Algérie : Khaled Drareni, l’échec d’Abdelmadjid Tebboune

Le journaliste Khaled Drareni, jeté en prison par un pouvoir répressif

En jetant en prison un journaliste, notamment Khaled Drareni, directeur de la rédaction de Casbah Tribune, par ailleurs correspondant de TV5 Monde et de Reporters sans frontières (RSF), le Président algérien, Abdelmadjid Tebboune, vient d’étaler ses limites quant à sa propension à mener son pays vers des lendemains meilleurs, comme il l’avait promis.

Poursuivi pour « atteinte à l’intégrité du territoire national et incitation à attroupement non armé », le journaliste Khaled Drareni a été condamné, le 10 août 2020, à une peine de trois ans de prison ferme. Une condamnation en flagrante violation de la Constitution de ce pays d’Afrique du Nord et contraire à l’attente des Algériennes et des Algériens.

La condamnation de Khaled Drareni ne peut être considérée que comme une persécution judiciaire contre un journaliste qui, comme n’a cessé de le rappeler AFRIK.COM, n’a que fait que son travail de collecte et de traitement de l’information. A travers cette condamnation, qui n’est autre qu’un message d’intimidation lancé par les autorités algériennes à l’endroit de la presse, l’on ne peut qu’entrevoir la triste réalité d’une justice aux ordres de l’Exécutif algérien.

Pourtant, en décembre dernier, le chef de l’Etat algérien, Abdelmadjid Tebboune, qui venait d’être élu à la magistrature suprême, avait fait la promesse de tendre la main au Hirak, pour se diriger vers une « Algérie nouvelle ». Entretemps, beaucoup de choses se sont passées, dont la plus inquiétante a été la mort du général Ahmed Gaïd Salah, artisan de la Transition. Décès survenu après qu’il ait intronisé Tebboune.

Un arrêt cardiaque dont a été victime le puissant Ahmed Gaïd Salah qui, pour sûr, n’allait pas regarder, inactif, Abdelmadjid Tebboune mener le bateau Algérie en eaux troubles, comme il est en train de le faire à l’heure actuelle. Chose encore plus inquiétante, les proches de Gaïd Salah sont traqués jusque dans leurs derniers retranchements. En atteste l’arrestation en Turquie suivi du rapatriement vers l’Algérie l’adjudant-chef Gharmit Benouira, ancien secrétaire particulier du défunt chef d’état-major de l’ANP, Ahmed Gaïd Salah.

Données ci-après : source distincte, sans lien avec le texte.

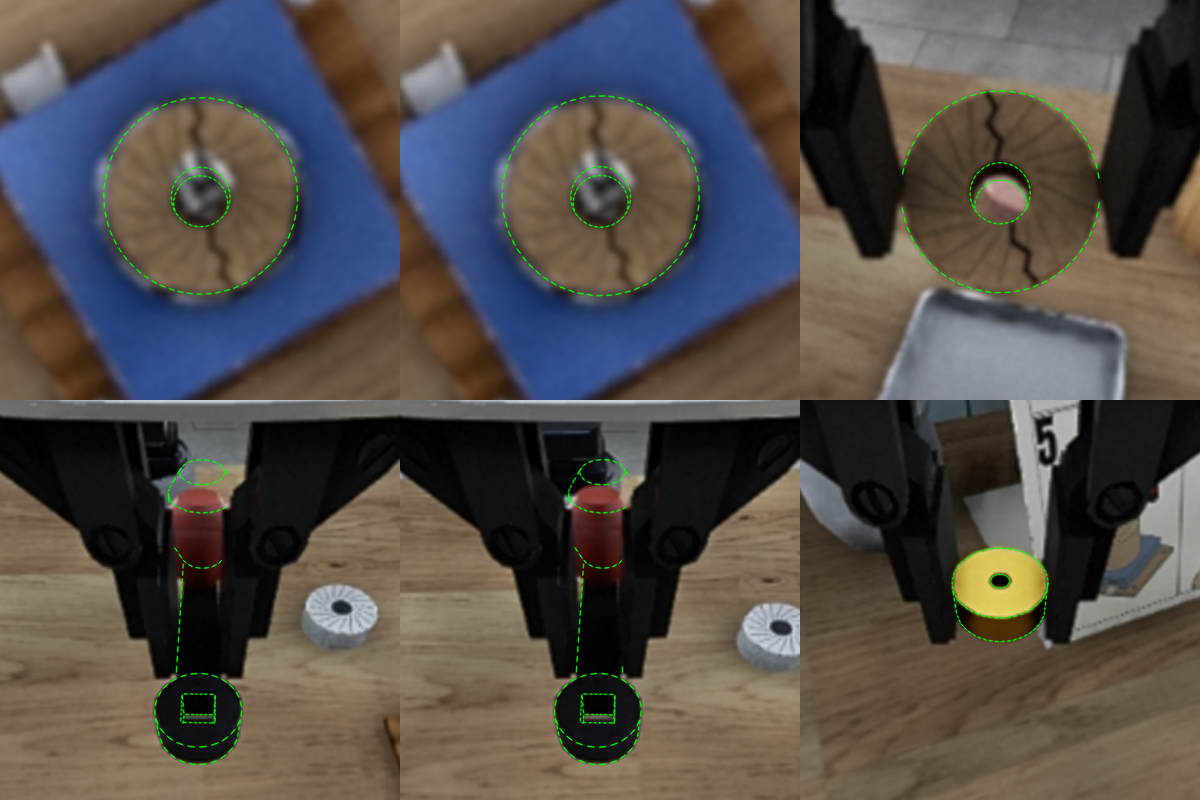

Il n’en fallait pas plus pour voir la justice algérienne, qui a lancé une traque contre les proches du général, ajoute la presse sur la liste de ses ennemis à désarmer (de leurs plumes) et à… abattre grâce à un système judiciaire aux ordres.

Si une Algérie nouvelle équivaut à poser des actes comme jeter en prison un journaliste sur la base d’accusations fallacieuses et infondées, les Algériennes et les Algériens n’en veulent pas de cette « nouvelle Algérie ». Et en condamnant Khaled Drareni à une peine de prison, c’est là un échec cuisant du tout nouveau Président Abdelmadjid Tebboune.

A lire : Sale temps pour la presse algérienne !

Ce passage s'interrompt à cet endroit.